World Social Protection Report 2020-22: Social protection at the crossroads – in pursuit of a better future: Executive summary [EN/AR/RU/ZH/TR/ID/VI]

Despite progress in recent years in extending social protection in many parts of the world, when the coronavirus disease (COVID-19) pandemic hit many countries were still facing significant challenges in making the human right to social security a reality for all. This report provides a global overview of progress made around the world over the past decade in extending social protection and building rights-based social protection systems, including floors, and covers the impact of the COVID-19 pandemic. In doing so, it provides an essential contribution to the monitoring framework of the 2030 Agenda for Sustainable Development.

Five messages emerge from the report:

The pandemic has exposed deep-seated inequalities and significant gaps in social protection coverage, comprehensiveness and adequacy across all countries. Pervasive challenges such as high levels of economic insecurity, persistent poverty, rising inequality, extensive informality and a fragile social contract have been exacerbated by COVID-19. The crisis also exposed the vulnerability of billions of people who seemed to be getting by relatively well but were not adequately protected from the socio-economic shock waves it has emitted. The pandemic’s socio-economic impacts have made it difficult for policymakers to ignore a number of population groups – including children, older persons, unpaid carers, and women and men working in diverse forms of employment and in the informal economy – who were covered either inadequately or not at all by existing social protection measures. In revealing these gaps, this report shows that the pandemic has propelled countries into unprecedented policy action, with social protection at the forefront.

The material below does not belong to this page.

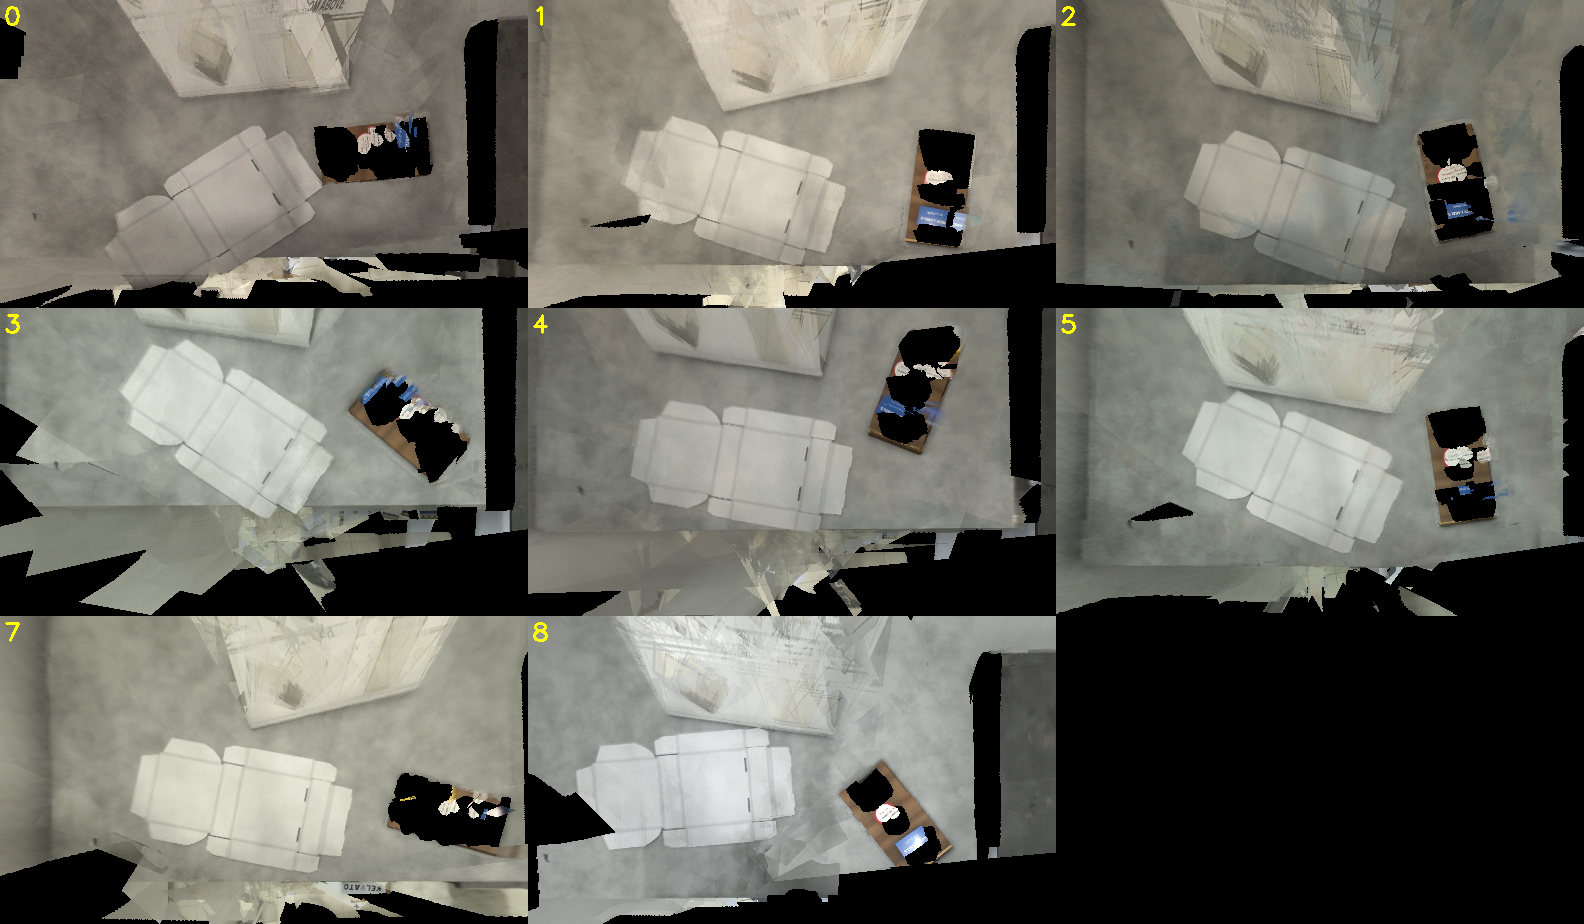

COVID-19 provoked an unparalleled social protection policy response. Governments marshalled social protection as a front-line response to protect people’s health, jobs and incomes, and to ensure social stability. Where necessary, governments extended coverage to hitherto unprotected groups, increased benefit levels or introduced new benefits, adapted administrative and delivery mechanisms, and mobilized additional financial resources.
However, despite some international support, many low- and middle-income countries have struggled to mount a proportionate social protection and stimulus response to contain the pandemic’s adverse impacts in the way that highincome countries have been able to do, leading to a “stimulus gap” arising largely from significant coverage and financing gaps.

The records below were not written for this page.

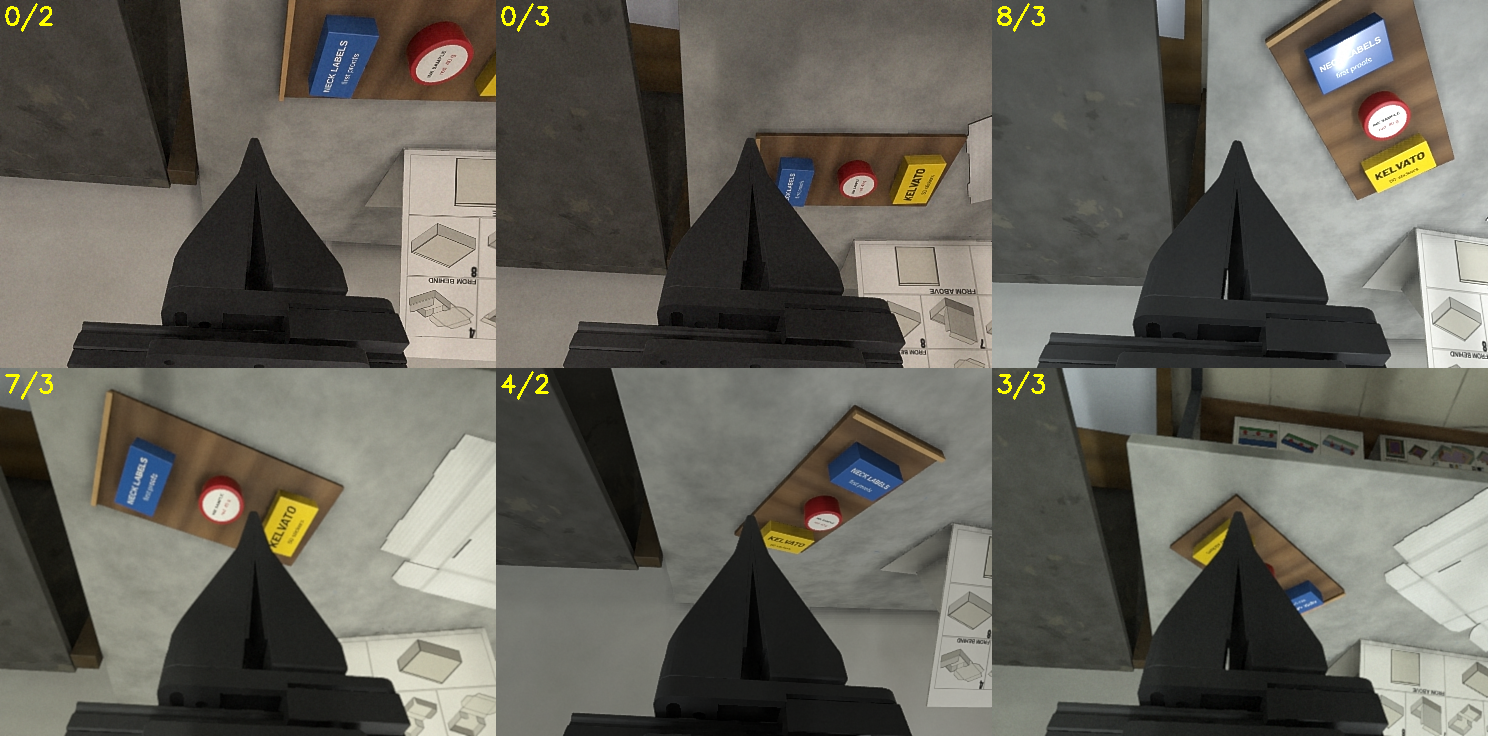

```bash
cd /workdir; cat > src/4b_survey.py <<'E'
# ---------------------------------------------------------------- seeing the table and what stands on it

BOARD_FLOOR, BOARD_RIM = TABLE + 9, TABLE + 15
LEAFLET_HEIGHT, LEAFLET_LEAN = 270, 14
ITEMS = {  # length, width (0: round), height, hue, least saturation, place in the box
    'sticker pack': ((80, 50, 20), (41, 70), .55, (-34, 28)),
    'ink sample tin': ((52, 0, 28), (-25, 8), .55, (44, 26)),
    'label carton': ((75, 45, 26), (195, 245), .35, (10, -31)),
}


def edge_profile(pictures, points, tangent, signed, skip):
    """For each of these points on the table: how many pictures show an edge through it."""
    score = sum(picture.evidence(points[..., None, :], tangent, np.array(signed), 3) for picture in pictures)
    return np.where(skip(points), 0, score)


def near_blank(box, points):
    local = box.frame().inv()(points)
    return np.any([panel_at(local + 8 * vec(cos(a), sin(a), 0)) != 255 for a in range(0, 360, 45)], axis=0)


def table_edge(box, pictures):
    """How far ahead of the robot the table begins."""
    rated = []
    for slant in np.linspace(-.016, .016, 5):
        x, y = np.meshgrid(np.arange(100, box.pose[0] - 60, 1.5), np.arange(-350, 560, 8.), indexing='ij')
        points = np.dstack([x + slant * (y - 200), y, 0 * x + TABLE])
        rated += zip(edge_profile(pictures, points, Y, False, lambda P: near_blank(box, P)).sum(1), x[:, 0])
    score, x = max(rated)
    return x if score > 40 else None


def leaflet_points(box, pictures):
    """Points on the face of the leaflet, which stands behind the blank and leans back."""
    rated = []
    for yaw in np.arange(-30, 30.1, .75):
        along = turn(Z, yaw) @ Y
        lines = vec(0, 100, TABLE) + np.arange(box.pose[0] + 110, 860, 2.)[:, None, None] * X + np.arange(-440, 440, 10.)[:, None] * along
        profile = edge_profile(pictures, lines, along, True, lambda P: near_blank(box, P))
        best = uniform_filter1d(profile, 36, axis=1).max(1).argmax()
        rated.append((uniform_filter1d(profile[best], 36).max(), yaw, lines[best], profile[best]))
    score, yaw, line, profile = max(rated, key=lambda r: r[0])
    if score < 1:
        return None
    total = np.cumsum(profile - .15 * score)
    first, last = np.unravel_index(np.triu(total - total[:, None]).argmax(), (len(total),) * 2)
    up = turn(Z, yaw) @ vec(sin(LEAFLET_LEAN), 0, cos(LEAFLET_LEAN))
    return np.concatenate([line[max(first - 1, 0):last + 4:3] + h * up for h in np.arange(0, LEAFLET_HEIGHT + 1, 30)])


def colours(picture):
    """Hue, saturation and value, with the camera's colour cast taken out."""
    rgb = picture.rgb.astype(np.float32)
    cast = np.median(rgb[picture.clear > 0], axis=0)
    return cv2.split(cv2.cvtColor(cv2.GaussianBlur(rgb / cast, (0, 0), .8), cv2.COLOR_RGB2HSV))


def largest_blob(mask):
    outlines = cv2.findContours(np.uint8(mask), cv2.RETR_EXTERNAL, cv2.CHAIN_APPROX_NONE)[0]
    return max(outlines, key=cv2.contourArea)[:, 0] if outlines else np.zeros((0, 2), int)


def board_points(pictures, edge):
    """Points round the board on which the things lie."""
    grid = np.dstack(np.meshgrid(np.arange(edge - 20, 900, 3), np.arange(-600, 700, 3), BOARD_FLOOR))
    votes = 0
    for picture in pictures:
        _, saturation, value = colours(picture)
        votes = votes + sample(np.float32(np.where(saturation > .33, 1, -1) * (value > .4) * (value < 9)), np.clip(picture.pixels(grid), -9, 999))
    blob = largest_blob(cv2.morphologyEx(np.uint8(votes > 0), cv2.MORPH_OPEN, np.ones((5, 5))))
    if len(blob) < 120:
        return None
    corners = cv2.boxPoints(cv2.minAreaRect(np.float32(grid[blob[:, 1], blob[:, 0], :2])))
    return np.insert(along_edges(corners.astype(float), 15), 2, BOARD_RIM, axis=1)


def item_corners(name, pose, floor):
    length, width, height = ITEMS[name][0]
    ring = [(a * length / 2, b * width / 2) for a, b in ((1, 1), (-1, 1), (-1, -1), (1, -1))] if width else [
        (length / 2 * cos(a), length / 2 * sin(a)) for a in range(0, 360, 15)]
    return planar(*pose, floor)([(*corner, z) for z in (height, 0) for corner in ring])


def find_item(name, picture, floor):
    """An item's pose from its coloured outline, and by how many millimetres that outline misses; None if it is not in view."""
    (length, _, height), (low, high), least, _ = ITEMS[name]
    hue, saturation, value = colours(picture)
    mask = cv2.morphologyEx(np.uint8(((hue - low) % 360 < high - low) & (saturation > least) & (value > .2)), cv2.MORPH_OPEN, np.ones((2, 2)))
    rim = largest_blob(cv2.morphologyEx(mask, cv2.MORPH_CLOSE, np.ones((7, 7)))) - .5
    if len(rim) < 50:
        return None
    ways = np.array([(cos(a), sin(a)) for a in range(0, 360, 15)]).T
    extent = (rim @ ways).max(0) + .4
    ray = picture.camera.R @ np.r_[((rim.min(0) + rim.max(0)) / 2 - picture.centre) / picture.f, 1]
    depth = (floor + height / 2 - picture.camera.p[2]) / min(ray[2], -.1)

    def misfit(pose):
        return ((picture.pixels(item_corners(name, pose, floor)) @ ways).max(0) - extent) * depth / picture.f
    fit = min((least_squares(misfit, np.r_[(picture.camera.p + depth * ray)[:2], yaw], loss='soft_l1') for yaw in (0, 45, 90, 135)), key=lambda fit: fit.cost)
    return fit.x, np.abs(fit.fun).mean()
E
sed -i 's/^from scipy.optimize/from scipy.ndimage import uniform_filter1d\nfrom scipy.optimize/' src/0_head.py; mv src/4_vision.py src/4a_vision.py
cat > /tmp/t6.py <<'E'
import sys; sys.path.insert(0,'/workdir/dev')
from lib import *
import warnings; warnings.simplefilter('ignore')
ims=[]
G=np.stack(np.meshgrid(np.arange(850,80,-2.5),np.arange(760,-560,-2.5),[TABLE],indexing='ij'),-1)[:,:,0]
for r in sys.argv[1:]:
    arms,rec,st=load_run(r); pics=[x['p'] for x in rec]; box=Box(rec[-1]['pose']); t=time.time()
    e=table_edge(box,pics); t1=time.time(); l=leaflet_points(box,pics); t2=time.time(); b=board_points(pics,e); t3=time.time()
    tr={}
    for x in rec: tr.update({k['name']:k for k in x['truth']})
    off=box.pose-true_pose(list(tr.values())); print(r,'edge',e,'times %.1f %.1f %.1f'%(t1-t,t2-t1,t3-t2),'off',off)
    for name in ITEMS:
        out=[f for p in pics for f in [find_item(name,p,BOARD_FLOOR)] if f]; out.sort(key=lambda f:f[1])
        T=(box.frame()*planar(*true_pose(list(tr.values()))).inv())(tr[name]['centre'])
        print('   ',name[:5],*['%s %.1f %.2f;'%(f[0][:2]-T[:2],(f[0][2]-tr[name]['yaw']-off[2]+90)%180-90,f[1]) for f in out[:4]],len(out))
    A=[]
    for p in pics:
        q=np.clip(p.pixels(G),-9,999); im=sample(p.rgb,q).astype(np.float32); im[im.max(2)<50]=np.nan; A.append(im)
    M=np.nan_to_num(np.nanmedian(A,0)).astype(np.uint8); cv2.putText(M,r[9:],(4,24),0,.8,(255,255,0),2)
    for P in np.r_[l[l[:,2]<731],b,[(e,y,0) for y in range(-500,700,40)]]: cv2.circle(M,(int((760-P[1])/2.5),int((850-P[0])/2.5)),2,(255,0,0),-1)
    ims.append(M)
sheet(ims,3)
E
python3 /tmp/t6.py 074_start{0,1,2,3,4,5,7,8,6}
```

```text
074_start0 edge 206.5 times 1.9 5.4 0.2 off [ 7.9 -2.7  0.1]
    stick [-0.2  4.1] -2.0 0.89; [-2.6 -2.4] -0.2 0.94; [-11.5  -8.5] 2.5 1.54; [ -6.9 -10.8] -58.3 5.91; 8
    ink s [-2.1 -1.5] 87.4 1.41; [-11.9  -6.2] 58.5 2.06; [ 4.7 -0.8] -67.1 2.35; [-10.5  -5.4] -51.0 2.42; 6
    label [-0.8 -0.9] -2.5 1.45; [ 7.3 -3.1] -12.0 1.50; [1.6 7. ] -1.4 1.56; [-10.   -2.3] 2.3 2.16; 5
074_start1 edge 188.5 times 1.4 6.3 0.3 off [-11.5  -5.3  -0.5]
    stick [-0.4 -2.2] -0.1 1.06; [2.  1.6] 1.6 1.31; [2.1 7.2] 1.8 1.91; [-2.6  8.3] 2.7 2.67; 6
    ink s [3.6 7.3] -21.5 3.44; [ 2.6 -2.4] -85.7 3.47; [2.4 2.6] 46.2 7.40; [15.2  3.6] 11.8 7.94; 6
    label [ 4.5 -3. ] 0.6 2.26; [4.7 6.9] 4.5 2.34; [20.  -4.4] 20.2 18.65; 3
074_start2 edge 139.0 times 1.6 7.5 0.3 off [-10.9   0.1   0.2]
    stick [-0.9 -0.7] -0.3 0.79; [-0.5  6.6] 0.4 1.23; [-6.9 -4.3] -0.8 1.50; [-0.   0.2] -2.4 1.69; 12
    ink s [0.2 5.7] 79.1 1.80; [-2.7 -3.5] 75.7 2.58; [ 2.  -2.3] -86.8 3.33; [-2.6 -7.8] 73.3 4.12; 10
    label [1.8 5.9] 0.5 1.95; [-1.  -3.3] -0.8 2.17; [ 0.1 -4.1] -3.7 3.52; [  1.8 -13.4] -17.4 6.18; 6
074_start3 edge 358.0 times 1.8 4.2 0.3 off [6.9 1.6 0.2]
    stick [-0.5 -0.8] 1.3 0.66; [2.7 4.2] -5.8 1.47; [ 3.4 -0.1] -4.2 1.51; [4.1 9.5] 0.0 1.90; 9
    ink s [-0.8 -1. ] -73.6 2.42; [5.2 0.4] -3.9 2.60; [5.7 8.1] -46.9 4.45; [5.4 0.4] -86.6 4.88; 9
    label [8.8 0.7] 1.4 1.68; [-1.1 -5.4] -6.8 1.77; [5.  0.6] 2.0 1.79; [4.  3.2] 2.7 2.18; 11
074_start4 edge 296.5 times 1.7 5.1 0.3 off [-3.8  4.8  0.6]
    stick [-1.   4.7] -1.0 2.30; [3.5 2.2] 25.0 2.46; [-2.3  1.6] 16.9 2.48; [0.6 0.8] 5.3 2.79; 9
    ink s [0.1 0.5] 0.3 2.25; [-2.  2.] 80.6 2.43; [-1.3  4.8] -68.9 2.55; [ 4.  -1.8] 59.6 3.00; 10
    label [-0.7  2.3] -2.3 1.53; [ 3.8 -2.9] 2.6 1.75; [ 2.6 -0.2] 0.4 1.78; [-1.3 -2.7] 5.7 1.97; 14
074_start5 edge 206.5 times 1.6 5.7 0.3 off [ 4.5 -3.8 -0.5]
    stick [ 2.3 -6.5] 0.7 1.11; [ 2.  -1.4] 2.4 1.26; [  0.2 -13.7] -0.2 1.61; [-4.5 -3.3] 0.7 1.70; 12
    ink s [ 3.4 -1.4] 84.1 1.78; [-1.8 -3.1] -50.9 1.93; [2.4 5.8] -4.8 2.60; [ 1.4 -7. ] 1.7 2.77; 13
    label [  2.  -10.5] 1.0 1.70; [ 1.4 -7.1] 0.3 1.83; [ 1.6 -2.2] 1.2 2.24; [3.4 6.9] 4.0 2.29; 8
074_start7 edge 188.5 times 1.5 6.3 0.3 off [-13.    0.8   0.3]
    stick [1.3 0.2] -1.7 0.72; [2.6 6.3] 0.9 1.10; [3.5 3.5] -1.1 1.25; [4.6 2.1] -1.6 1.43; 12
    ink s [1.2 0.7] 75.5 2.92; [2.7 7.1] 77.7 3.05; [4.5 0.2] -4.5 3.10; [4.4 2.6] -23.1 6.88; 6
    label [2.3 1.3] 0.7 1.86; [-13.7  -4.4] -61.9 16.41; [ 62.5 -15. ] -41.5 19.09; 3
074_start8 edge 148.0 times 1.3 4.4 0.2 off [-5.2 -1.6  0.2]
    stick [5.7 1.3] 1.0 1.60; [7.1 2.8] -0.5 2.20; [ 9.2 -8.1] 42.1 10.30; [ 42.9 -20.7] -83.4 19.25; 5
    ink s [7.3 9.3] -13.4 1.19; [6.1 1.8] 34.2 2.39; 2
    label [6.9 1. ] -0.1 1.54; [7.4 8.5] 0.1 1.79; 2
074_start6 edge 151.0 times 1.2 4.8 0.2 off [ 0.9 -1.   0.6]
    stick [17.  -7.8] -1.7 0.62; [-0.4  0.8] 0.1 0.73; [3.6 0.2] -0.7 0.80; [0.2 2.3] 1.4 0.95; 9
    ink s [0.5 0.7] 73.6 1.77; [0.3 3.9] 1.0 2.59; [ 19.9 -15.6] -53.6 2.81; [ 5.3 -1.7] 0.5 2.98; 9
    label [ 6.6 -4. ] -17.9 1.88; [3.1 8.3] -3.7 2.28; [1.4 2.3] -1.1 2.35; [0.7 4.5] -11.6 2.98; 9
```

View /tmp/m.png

Socio-economic recovery remains uncertain and enhanced social protection spending will continue to be crucial. The most recent IMF forecasts warn of a divergent recovery, whereby richer countries enjoy a swift economic rebound while lowerincome nations see a reversal of their recent development gains. Ensuring a human-centred recovery everywhere is contingent on equitable access to vaccines. This is not only a moral imperative, but also a public health necessity: a deep chasm in vaccine availability will unleash new viral mutations that undermine the public health benefits of vaccines everywhere. Already, however, inequitable vaccine access, yawning stimulus gaps visible in the crisis response, unfulfilled calls for global solidarity, increasing poverty and inequalities, and recourse to austerity cuts all indicate the prospect of uneven recovery. Such a scenario will leave many people to fend for themselves and derail the progress made towards the achievement of the 2030 Agenda and the realization of social justice.

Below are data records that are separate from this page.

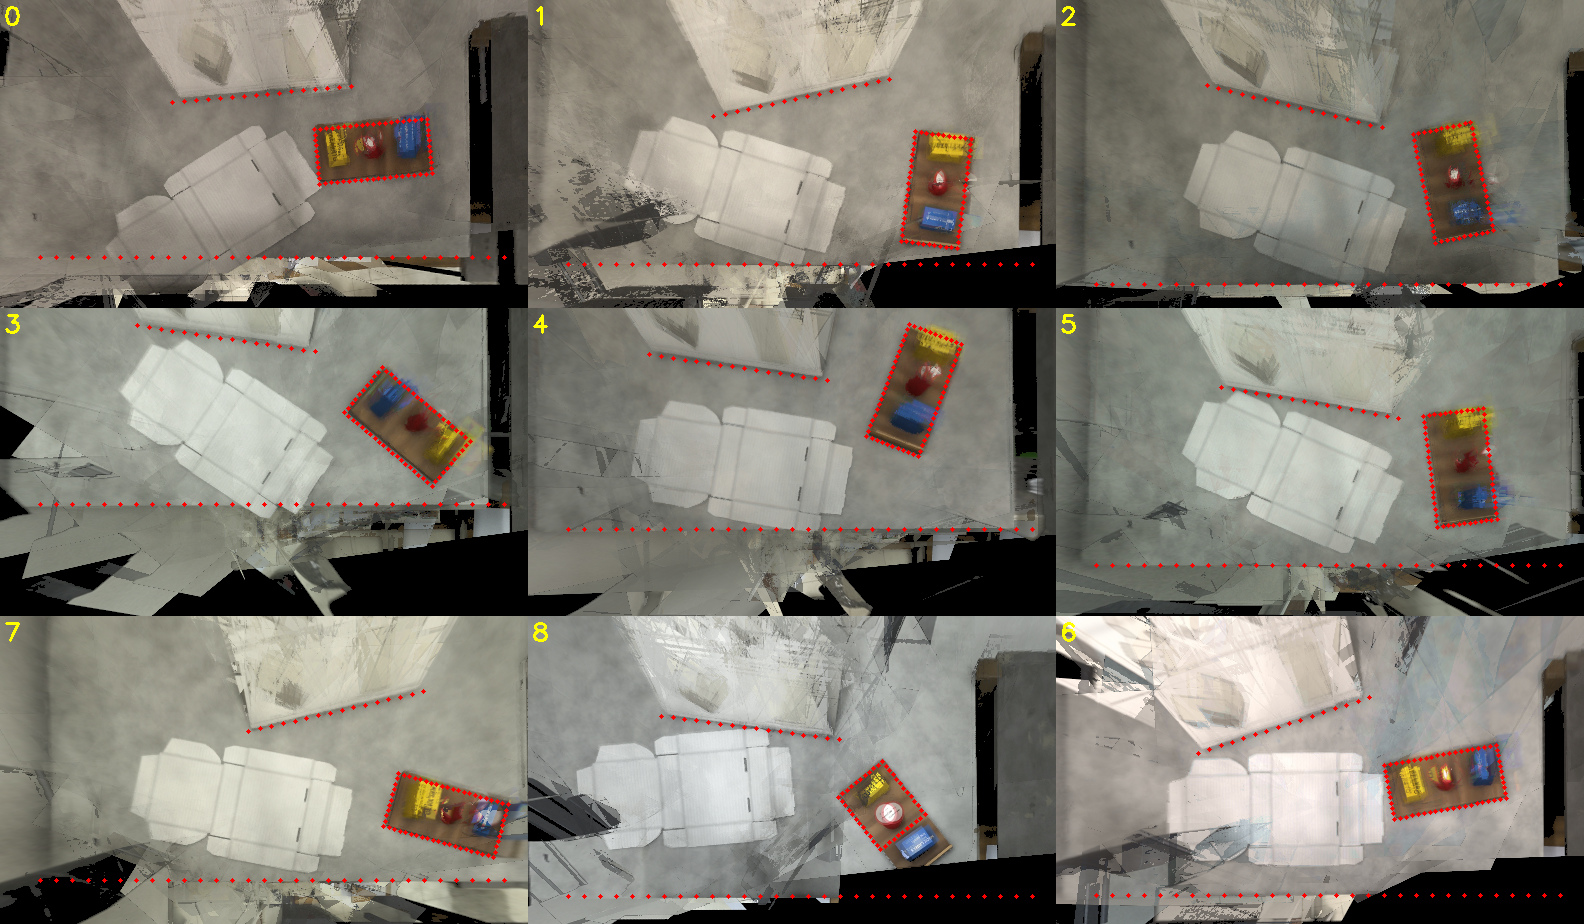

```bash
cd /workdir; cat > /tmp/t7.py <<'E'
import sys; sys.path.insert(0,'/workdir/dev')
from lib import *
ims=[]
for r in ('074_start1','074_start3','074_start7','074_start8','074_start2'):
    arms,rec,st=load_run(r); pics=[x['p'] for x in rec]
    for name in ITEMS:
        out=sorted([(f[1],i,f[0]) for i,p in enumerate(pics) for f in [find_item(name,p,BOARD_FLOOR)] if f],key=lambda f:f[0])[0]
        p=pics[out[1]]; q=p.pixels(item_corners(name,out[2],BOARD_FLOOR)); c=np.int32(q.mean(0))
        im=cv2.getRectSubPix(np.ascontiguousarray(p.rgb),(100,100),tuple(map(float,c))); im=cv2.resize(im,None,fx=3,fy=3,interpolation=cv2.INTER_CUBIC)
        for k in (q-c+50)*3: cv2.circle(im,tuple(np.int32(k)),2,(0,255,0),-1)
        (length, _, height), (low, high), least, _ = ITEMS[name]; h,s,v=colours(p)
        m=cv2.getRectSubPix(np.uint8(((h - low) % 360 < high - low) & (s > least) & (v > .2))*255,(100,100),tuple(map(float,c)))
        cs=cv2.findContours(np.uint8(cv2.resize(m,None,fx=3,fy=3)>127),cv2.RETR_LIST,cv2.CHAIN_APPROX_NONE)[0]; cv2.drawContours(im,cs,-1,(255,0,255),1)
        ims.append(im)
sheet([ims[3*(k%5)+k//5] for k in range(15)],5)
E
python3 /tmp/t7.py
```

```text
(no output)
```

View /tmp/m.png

Countries are at a crossroads with regard to the trajectory of their social protection systems. If there is a silver lining to this crisis, it is the potent reminder it has provided of the critical importance of investing in social protection; yet many countries also face significant fiscal constraints. This report shows that nearly all countries, irrespective of their level of development, have a choice: whether to pursue a “high-road” strategy of investing in reinforcing their social protection systems or a “low-road” strategy of minimalist provision, succumbing to fiscal or political pressures.
Countries can use the policy window prised open by the pandemic and build on their crisis-response measures to strengthen their social protection systems and progressively close protection gaps in order to ensure that everyone is protected against both systemic shocks and ordinary lifecycle risks. This would involve increased efforts to build universal, comprehensive, adequate and sustainable social protection systems, including a solid social protection floor that guarantees at least a basic level of social security for all over the course of their lives. The alternative would be to acquiesce in a low-road approach that fails to invest in social protection, thereby trapping countries in a “low cost–low human development” trajectory. This would represent a lost possibility for strengthening social protection systems and reconfiguring societies for a better future.

Establishing universal social protection and realizing the human right to social security for all is the cornerstone of a human-centred approach to obtaining social justice. Doing so contributes 1 Excluding healthcare and sickness benefits. to preventing poverty and containing inequality, enhancing human capabilities and productivity, fostering dignity, solidarity and fairness, and reinvigorating the social contract.